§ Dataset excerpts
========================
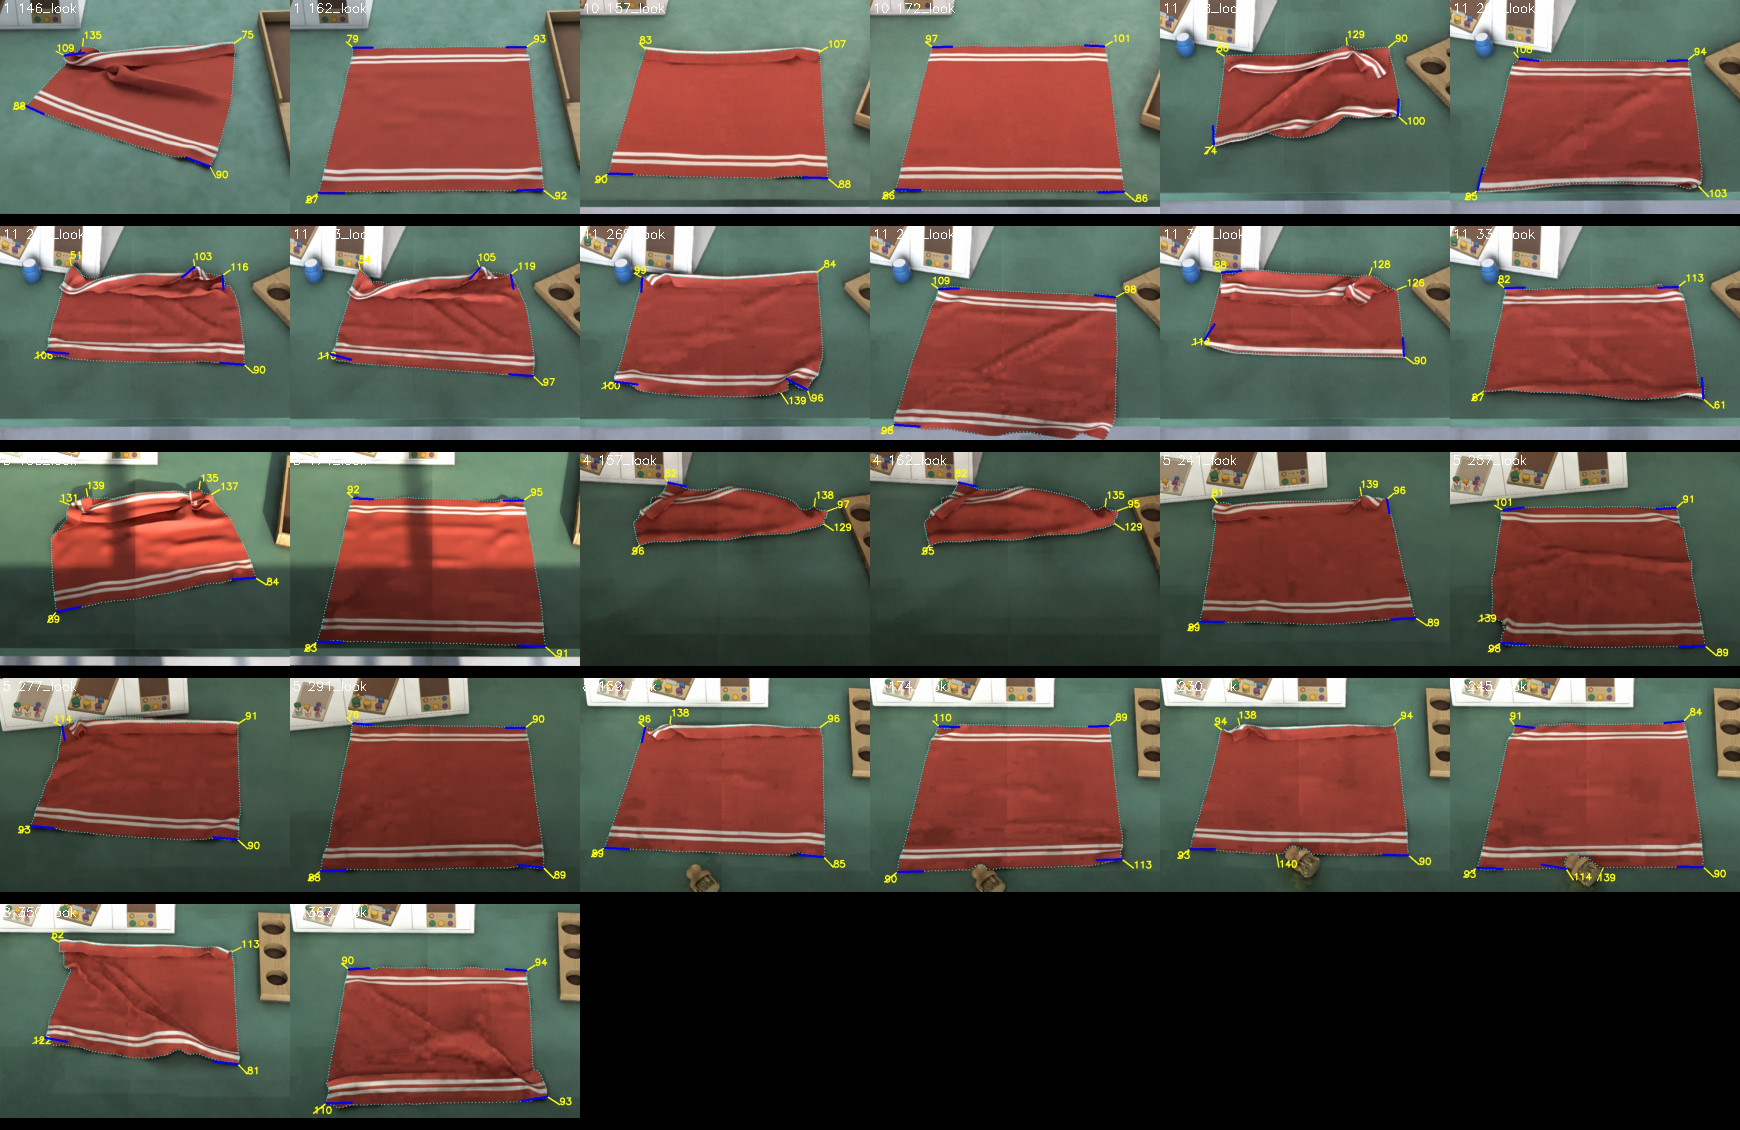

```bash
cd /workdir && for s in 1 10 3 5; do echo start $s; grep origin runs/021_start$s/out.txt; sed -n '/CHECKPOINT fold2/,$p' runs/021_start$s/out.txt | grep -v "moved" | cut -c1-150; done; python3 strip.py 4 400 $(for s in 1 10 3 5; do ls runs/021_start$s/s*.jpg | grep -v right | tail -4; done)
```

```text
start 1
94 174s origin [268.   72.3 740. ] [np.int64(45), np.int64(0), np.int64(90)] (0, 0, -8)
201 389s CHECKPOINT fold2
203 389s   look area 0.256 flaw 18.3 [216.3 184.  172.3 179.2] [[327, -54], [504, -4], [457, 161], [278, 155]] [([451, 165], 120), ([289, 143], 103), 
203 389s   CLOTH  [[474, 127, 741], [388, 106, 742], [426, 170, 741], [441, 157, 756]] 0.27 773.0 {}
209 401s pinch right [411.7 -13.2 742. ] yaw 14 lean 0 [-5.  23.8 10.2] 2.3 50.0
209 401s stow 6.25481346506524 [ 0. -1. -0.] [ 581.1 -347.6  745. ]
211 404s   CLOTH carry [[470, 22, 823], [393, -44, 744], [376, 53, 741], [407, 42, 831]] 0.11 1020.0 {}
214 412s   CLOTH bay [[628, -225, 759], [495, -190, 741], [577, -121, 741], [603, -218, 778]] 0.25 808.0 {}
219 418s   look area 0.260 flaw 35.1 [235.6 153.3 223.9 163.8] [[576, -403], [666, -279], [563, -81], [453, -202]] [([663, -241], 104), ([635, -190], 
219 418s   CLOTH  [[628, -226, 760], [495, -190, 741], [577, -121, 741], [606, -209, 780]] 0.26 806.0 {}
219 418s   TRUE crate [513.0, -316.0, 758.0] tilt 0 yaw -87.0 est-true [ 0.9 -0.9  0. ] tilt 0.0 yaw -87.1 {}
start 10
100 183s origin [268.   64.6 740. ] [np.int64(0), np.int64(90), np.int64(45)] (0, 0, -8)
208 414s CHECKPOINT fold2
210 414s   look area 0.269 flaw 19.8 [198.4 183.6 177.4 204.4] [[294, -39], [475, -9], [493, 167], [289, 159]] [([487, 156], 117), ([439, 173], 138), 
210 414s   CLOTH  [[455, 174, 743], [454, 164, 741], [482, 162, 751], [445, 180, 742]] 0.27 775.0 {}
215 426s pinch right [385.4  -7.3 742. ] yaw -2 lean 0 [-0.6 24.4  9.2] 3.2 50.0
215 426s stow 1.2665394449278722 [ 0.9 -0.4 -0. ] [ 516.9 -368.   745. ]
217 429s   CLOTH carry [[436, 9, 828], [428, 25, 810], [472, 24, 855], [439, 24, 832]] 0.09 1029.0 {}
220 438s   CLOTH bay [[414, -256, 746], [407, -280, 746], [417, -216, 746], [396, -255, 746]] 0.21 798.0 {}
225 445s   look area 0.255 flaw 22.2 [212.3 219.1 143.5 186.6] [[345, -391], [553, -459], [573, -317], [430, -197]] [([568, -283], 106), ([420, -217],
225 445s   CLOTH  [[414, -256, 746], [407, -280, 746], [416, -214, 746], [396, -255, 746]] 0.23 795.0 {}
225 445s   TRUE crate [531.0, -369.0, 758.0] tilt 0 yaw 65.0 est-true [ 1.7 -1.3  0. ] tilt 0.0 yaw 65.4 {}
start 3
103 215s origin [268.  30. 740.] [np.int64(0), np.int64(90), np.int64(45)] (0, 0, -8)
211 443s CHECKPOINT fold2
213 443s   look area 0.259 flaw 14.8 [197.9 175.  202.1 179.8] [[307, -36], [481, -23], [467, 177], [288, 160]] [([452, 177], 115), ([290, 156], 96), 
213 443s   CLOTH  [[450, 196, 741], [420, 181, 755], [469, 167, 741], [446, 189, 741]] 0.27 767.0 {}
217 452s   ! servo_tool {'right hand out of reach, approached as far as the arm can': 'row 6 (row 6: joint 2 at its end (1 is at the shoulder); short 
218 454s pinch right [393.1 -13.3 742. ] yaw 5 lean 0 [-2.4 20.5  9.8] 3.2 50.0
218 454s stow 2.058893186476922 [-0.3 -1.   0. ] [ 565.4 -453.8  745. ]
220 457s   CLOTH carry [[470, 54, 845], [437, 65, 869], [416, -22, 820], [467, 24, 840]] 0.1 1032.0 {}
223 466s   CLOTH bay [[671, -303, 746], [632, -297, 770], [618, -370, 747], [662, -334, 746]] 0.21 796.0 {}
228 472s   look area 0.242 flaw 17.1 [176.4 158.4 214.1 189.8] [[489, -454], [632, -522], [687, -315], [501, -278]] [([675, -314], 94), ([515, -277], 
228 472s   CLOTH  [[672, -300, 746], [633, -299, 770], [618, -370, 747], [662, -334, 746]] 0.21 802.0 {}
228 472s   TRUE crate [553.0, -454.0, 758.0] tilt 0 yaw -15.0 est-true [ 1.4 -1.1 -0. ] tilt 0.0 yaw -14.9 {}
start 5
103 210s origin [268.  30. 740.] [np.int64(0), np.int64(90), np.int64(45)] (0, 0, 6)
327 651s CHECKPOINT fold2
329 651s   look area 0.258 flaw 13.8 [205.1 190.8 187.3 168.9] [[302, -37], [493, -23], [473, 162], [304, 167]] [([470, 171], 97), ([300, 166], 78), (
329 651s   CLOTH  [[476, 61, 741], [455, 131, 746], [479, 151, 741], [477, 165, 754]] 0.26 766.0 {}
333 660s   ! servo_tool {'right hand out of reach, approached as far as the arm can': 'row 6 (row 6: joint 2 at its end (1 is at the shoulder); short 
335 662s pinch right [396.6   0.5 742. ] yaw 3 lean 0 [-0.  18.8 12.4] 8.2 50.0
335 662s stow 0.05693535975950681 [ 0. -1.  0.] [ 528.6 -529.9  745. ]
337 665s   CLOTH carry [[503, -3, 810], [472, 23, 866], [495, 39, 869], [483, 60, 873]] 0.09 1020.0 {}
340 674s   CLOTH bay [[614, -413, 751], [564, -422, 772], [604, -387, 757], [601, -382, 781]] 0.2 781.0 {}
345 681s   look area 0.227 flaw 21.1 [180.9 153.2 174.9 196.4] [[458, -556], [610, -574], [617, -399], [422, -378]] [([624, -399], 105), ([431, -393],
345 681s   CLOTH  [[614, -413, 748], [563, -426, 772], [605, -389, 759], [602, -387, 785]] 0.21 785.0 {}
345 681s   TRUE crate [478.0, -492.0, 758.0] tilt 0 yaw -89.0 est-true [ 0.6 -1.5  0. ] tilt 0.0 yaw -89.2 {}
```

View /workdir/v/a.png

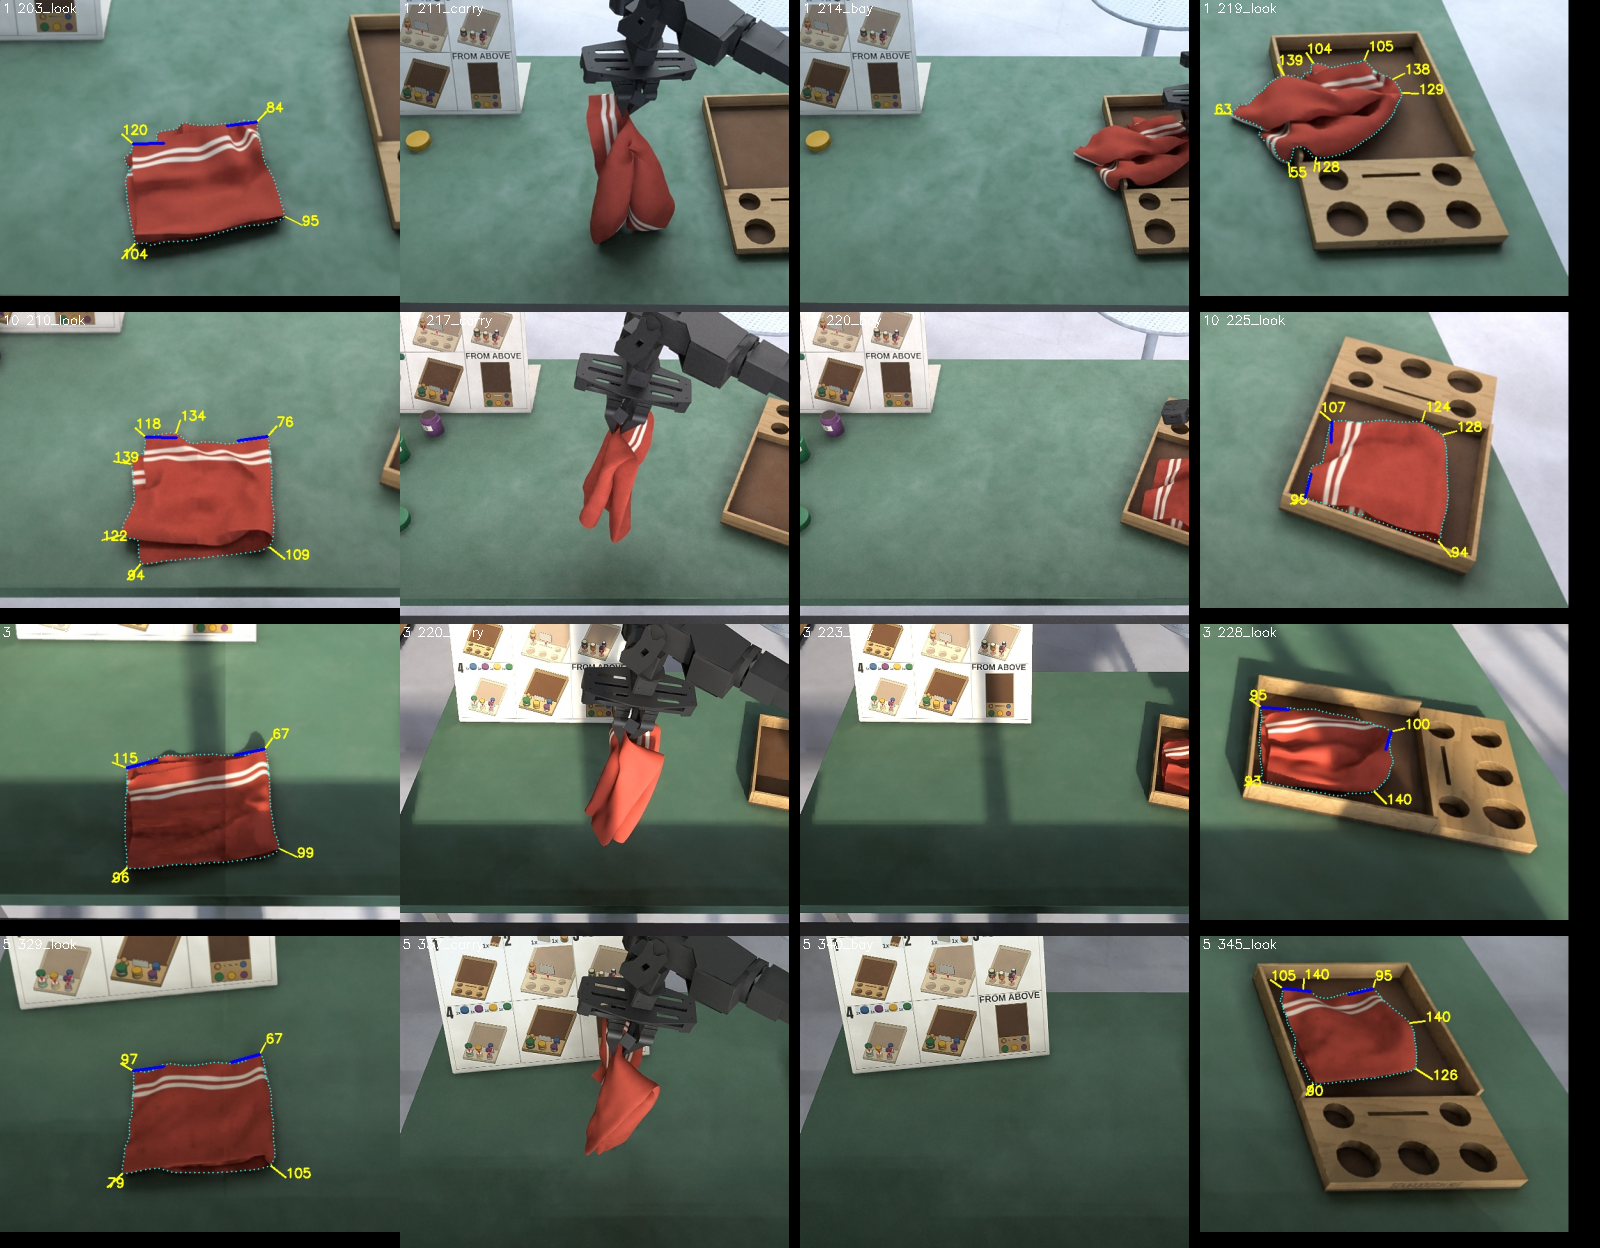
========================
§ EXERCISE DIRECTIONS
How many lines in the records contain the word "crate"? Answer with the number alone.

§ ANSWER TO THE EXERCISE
4